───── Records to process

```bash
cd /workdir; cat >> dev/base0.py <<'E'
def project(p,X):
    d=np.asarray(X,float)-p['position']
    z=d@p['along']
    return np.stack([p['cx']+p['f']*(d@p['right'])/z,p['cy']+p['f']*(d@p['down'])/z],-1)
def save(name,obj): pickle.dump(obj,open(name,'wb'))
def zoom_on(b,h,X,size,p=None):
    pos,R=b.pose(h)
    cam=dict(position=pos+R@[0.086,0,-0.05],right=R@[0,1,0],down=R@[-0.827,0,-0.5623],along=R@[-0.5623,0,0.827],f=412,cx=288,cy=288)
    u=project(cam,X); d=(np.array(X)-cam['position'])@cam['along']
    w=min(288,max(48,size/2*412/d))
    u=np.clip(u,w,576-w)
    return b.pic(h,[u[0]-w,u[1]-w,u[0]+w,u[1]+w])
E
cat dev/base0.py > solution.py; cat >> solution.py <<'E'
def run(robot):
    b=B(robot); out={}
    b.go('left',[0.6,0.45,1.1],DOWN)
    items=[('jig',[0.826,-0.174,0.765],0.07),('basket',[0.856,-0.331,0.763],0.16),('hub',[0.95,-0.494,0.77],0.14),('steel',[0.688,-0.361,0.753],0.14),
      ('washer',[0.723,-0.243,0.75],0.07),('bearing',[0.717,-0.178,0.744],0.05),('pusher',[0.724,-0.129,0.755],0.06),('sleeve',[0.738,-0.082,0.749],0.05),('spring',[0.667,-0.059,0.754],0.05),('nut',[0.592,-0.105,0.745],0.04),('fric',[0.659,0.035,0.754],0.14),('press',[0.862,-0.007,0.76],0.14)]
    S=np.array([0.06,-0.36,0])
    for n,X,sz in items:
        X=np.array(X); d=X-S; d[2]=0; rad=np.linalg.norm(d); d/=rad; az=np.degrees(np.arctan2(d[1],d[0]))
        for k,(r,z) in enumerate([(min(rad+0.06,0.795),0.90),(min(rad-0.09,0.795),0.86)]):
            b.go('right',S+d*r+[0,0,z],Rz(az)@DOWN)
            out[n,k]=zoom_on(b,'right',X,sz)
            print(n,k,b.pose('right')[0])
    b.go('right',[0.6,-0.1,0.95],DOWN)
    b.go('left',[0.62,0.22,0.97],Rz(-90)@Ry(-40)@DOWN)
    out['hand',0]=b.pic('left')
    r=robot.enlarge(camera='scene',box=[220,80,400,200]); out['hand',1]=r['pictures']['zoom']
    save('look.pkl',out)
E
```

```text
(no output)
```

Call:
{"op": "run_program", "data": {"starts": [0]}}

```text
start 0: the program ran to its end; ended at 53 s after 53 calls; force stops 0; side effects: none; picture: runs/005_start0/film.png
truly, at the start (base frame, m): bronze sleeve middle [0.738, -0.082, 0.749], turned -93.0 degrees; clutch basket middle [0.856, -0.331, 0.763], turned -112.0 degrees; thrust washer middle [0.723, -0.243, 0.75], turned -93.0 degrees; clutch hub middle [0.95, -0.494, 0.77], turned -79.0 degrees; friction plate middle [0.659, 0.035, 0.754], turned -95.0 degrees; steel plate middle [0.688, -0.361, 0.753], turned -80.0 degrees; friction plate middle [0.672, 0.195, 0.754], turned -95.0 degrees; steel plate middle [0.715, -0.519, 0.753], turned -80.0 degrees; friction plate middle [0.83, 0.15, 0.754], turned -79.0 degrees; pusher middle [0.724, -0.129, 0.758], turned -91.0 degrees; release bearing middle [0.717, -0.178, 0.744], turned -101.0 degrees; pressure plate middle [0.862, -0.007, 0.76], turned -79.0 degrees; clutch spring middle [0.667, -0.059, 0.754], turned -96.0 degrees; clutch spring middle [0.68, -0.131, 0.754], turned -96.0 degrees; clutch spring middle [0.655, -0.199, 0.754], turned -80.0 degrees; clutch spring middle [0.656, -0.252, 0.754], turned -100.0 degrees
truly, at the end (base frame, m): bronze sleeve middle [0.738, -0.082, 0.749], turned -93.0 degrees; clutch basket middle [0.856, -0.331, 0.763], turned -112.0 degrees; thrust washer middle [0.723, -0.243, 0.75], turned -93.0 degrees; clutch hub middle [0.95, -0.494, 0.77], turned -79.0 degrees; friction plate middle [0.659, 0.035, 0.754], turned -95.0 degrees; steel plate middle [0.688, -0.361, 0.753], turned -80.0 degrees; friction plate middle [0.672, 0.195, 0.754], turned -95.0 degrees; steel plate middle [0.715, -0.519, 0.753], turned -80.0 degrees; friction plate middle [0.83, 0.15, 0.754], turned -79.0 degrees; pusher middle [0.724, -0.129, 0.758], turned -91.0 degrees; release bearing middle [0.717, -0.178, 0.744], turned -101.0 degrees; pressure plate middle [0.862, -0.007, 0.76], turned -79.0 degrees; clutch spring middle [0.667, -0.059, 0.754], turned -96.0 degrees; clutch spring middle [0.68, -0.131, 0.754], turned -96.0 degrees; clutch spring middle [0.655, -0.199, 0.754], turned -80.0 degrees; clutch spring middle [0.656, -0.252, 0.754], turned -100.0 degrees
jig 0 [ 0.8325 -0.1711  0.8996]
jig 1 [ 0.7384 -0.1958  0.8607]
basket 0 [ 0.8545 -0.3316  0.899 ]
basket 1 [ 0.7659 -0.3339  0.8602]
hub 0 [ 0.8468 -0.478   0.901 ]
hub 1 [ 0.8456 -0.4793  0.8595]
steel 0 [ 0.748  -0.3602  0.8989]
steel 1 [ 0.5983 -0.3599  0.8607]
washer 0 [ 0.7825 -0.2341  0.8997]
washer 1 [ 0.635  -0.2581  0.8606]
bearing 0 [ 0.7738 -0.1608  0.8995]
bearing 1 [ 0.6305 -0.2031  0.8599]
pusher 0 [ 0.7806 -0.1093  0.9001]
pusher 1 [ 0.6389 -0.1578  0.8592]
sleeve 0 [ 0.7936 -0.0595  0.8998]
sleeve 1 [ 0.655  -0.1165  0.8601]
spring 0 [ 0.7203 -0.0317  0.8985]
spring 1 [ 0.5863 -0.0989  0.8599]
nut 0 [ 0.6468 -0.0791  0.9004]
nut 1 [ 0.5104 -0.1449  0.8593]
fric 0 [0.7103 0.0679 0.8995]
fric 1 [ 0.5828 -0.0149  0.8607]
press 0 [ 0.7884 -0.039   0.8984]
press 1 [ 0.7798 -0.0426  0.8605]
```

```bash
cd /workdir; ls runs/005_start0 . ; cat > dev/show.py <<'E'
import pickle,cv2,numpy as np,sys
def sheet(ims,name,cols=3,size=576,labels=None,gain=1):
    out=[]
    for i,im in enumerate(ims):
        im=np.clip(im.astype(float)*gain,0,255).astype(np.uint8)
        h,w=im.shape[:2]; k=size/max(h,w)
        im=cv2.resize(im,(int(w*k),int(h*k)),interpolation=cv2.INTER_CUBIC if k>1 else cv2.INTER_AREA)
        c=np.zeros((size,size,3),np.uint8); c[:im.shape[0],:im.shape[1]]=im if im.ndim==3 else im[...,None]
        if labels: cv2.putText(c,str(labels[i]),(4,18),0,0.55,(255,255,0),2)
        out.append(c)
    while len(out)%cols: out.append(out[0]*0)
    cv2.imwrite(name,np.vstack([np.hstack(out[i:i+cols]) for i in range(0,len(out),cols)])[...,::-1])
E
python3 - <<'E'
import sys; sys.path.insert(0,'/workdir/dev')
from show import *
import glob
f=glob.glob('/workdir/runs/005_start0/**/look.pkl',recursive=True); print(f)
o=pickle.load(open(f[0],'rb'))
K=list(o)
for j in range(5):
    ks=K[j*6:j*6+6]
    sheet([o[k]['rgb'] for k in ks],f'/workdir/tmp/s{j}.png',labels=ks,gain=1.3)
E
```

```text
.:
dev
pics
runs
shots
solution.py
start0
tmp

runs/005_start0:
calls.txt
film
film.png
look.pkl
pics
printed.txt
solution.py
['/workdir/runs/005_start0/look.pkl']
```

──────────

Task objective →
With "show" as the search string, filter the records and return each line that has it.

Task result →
cd /workdir; ls runs/005_start0 . ; cat > dev/show.py <<'E'
from show import *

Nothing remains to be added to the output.